A discrepância de registo entre o Primeiro-Ministro e o Ministro das Finanças durante a conferência de imprensa em que transmitiram aos portugueses a violência das medidas que constituem o PEC III representa um bom resumo dos últimos anos do Governo.
Recordemos a divergência:
À pergunta de uma jornalista, sobre se o corte dos salários dos funcionários públicos era para valer apenas em 2011, ou se continuava nos anos subsequentes, o Primeiro-Ministro respondeu – como se dissesse uma coisa óbvia – que se tratava de uma medida prevista apenas para 2011.

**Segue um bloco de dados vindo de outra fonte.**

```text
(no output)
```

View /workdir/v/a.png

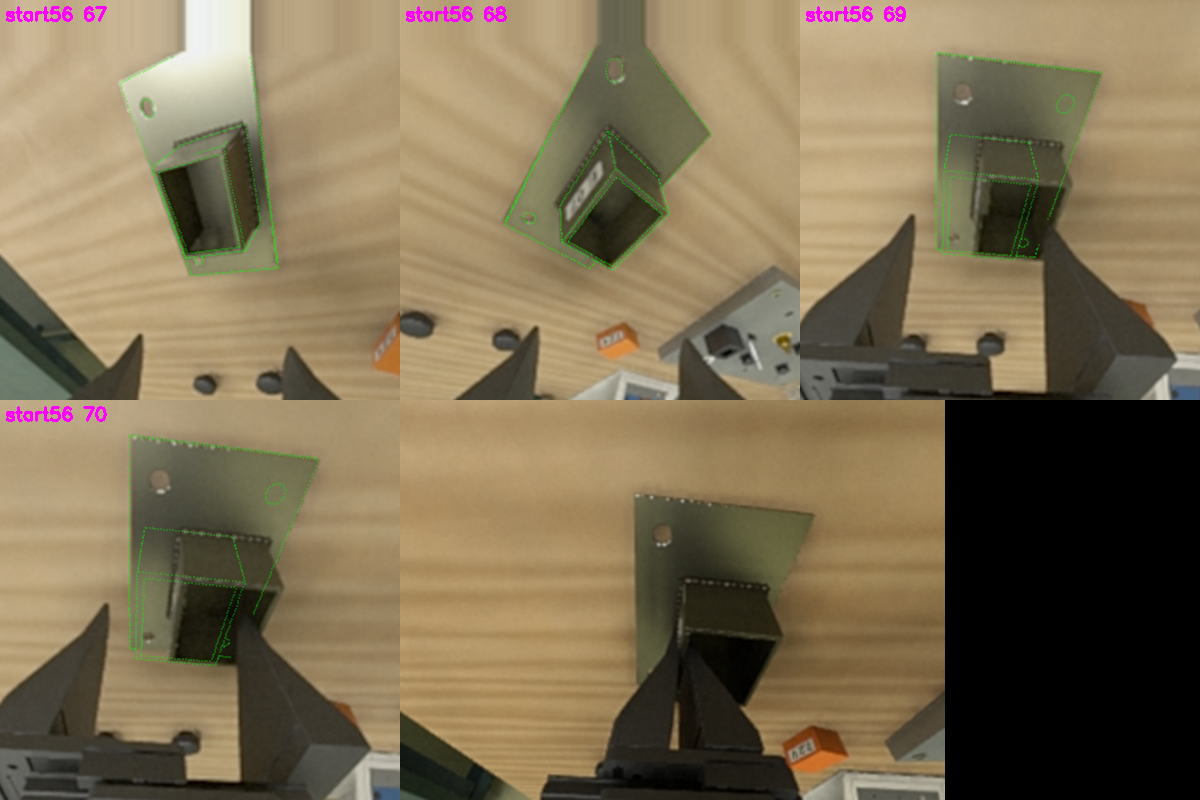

Ao que o Ministro das Finanças se julgou obrigado a vir, de imediato, corrigir José Sócrates, explicitando à jornalista e deixando claro aos portugueses – e, dentre estes, especialmente aos funcionários atingidos, como a mais singela lealdade impunha -, que os 5% de corte em 2011 eram, como são, para ficar para sempre.
Isto é, em 2012, os ordenados dos funcionários públicos não regressarão, por uma qualquer elasticidade, aos valores de 2010, retomando os 5% agora confiscados, mas manterão o valor base de 2011 – com o corte de 5%.
O mesmo sucederá nos anos subsequentes – o que agora foi cortado representará uma diminuição permanente dos salários dos funcionários públicos e nunca mais regressará.
Mesmo que, daqui a anos, haja de novo aumentos, eles incidirão sobre o ordenado ratado e não sobre ele inteiro.
Não se trata, na verdade, de um imposto extraordinário, como seria se o Governo fosse ao saque do 13º mês – medida essa que deixaria os salários intocados e da qual se poderia dizer, com honestidade intelectual, que seria exclusiva de um ano.
Trata-se de um corte feito – e que se quis feito - para durar.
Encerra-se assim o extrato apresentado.